Matthew 10:11 is the eleventh verse in the tenth chapter of the Gospel of Matthew in the New Testament.

==Content==
In the original Greek, according to Westcott-Hort, this verse reads:
Εἰς ἣν δ᾿ ἂν πόλιν ἢ κώμην εἰσέλθητε, ἐξετάσατε τίς ἐν αὐτῇ ἄξιός ἐστι· κἀκεῖ μείνατε, ἕως ἂν ἐξέλθητε.

In the King James Version of the Bible the text reads:
And into whatsoever city or town ye shall enter, enquire who in it is worthy; and there abide till ye go thence.

The New International Version translates the passage as:
"Whatever town or village you enter, search for some worthy person there and stay at his house until you leave.

==Analysis==
This is the sixth precept Jesus gives to his disciples. Witham gives three possible reasons for it: 1) that they not disturb those whom they left, 2) that they avoid the accusation of inconstancy, 3) that they not commit gluttony from being guests of many people. He also postulates that they inquire who is worthy so that they avoid being associated with "bad characters". However this seems to be contradicted by Christ entering into the house of Zacchaeus, but it said that Zacchaeus was made worthy by his conversion.

==Commentary from the Church Fathers==
Chrysostom: "The Lord had said above, The workman is worthy of his meat; that they should not hence suppose that He would open all doors to them, He here commands them to use much circumspection in the choice of a host, saying, Into what city or town ye enter, enquire who in it is worthy."

Jerome: "The Apostles, on entering a strange town, could not know of each inhabitant what sort of man he was; they were to choose their host therefore by the report of the people, and opinion of the neighbours, that the worthiness of the preacher might not be disgraced by the ill character of his entertainer."

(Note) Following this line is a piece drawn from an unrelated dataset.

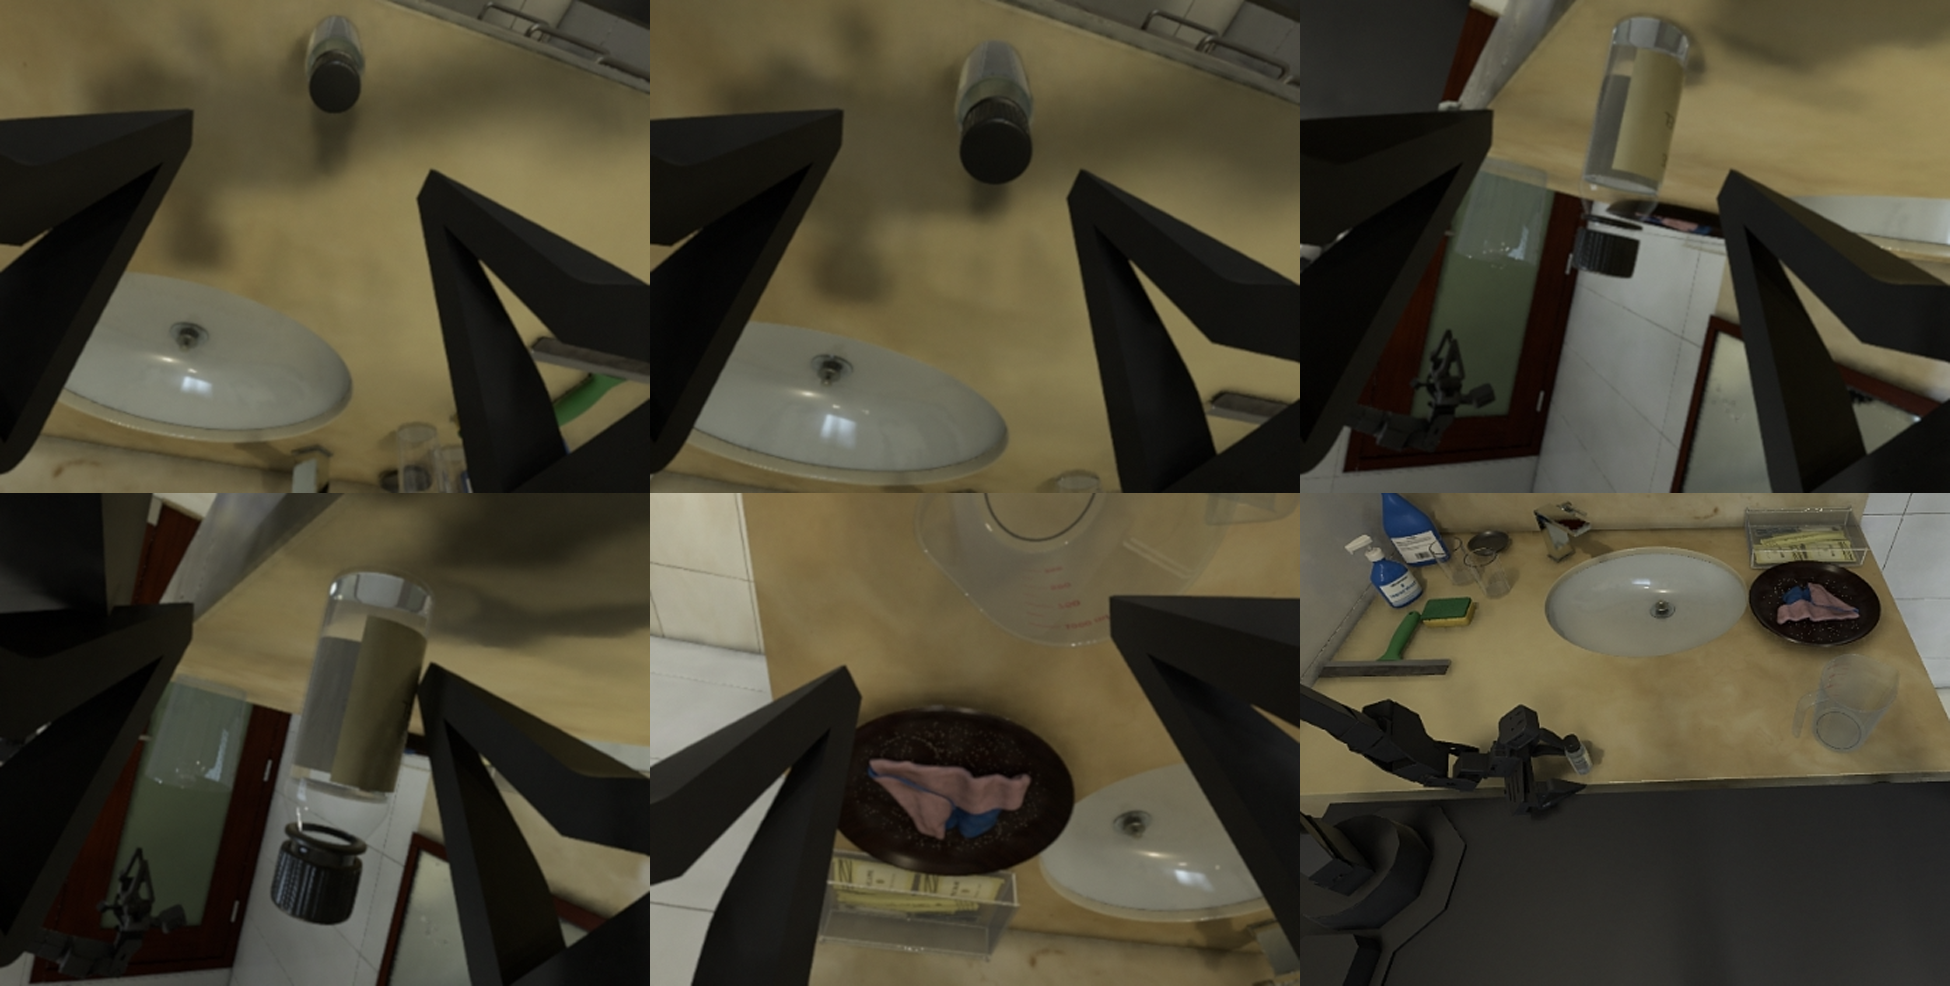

Chrysostom: "How then did Christ Himself abide with the publican? Because he was made worthy by his conversion; for this command that he should be worthy, had respect not to their rank, but to their furnishing food. For if he be worthy he will provide them with food, especially when they need no more than bare necessaries. Observe how though He stripped them of all property, He supplied all their wants, suffering them to abide in the houses of those whom they taught. For so they were both themselves set free from care, and convinced men that it was for their salvation only that they had come, seeing they carried nothing about with them, and desired nothing beyond necessaries. And they did not lodge at all places indiscriminately, for He would not have them known only by their miracles, but much more by their virtues. But nothing is a greater mark of virtue, than to discard superfluities."

Jerome: "One host is chosen who does not so much confer a favour upon him who is to abide with him, as receive one. For it is said, Who in it is worthy, that he may know that he rather receives than does a favour."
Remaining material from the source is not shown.